31. The method according to any one of claims 1-30, wherein the PD-1 inhibitor is administered intravenously, subcutaneously, or intraperitoneally.

32. A kit comprising a programmed death 1 (PD-1) inhibitor in combination with written instructions for use of a therapeutically effective amount of the PD-1 inhibitor for treating or inhibiting the growth of a tumor in a patient with cancer, wherein the patient has a tumor with a tumor mutation burden (TMB) of greater than or equal to 10 mutations/Mb, and wherein the patient does not exhibit downregulated major histocompatibility complex (MHC).

33. A method of treating or inhibiting the growth of a tumor, comprising:

(a) selecting a patient with a basal cell carcinoma (BCC) tumor, wherein the patient has experienced progression of disease on Hedgehog Inhibitor (HHI) therapy or was intolerant of prior HHI therapy;

(b) collecting a biopsy of the tumor;

(c) measuring the tumor mutation burden (TMB) of the tumor biopsy;

(d) measuring the expression of major histocompatibility complex (MHC)-I in the tumor biopsy; and

(e) administering to the patient a therapeutically effective amount of programmed death 1 (PD-1) inhibitor if the tumor biopsy exhibits a TMB of greater than or equal to 10 mutations/Mb, and if at least 35% of the tumor biopsy cells are positive for MHC-I expression.

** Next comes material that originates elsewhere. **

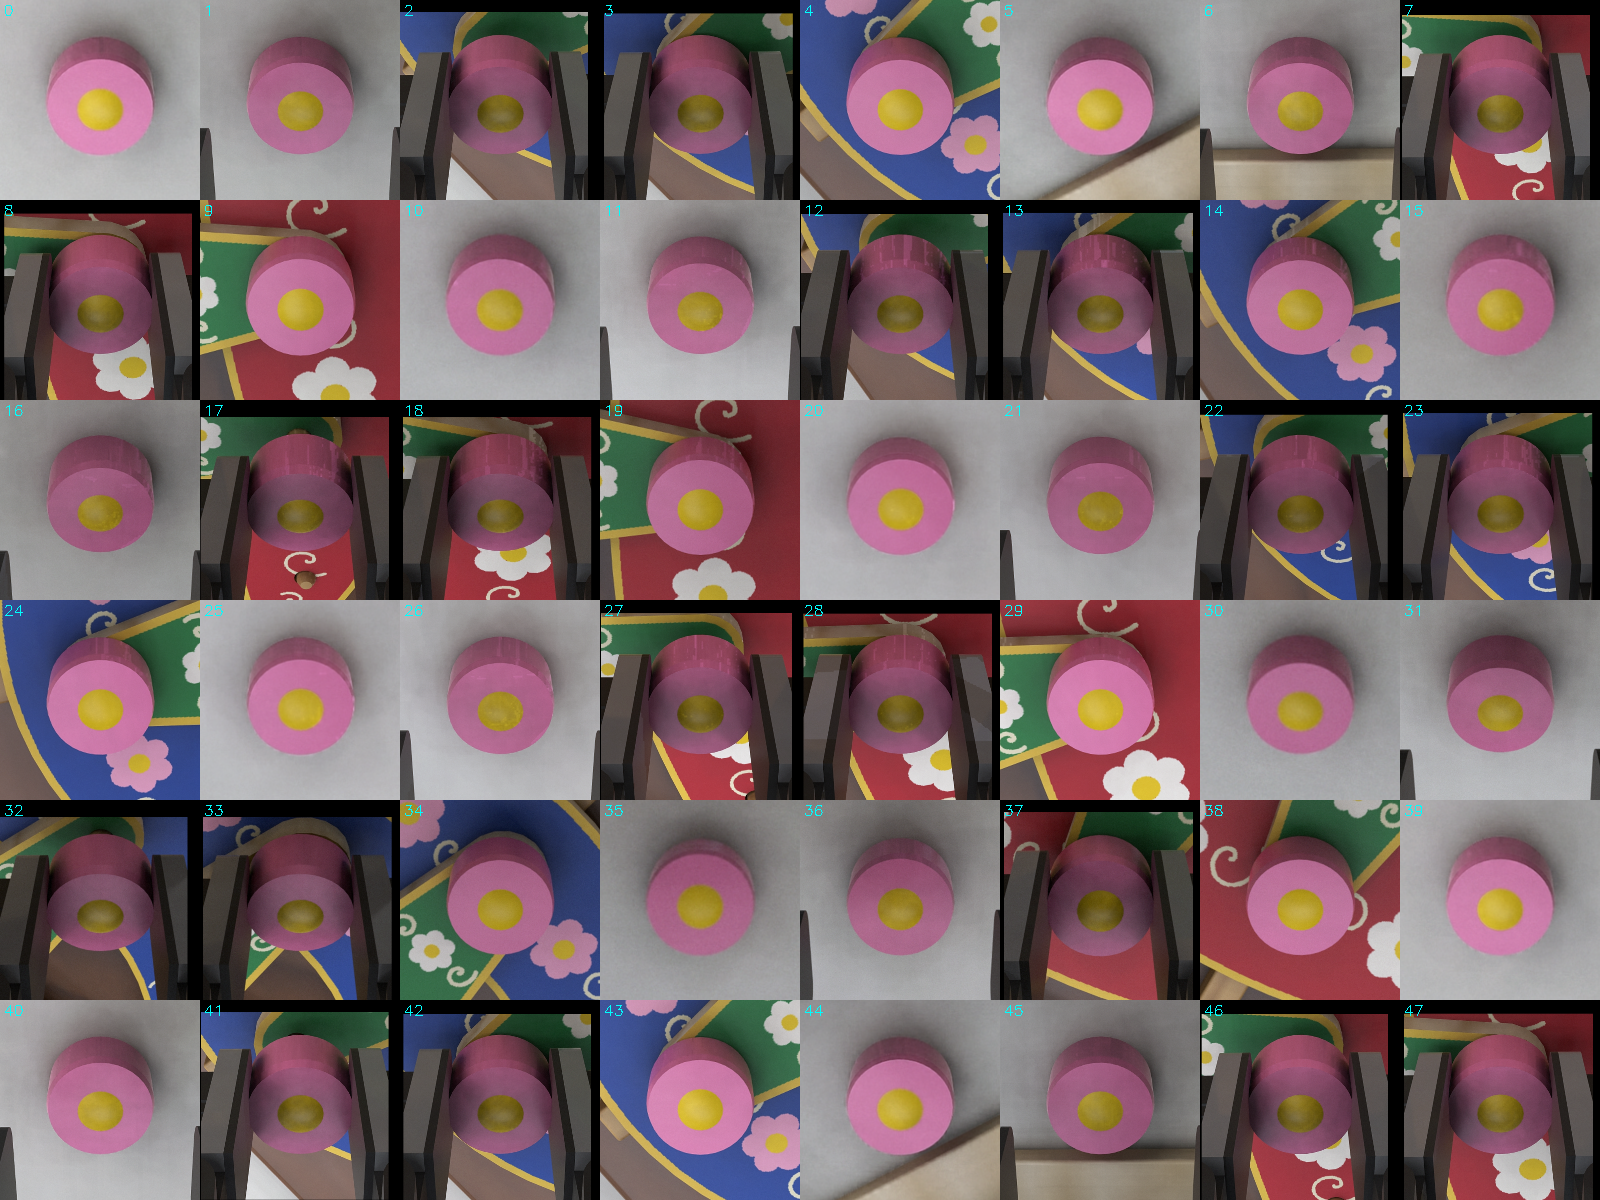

34. A method of selecting a patient with a basal cell carcinoma (BCC) tumor for treatment with a programmed death 1 (PD-1) inhibitor, comprising:

(a) collecting a biopsy of the BCC tumor;

(b) measuring the tumor mutation burden (TMB) of the tumor biopsy;

(c) measuring the expression of major histocompatibility complex (MHC)-I in the tumor biopsy; and

(d) selecting the patient for treatment with a PD-1 inhibitor if the tumor biopsy has a TMB of greater than or equal to 10 mutations/Mb, and a positive MHC-I expression in at least 35% of tumor cells.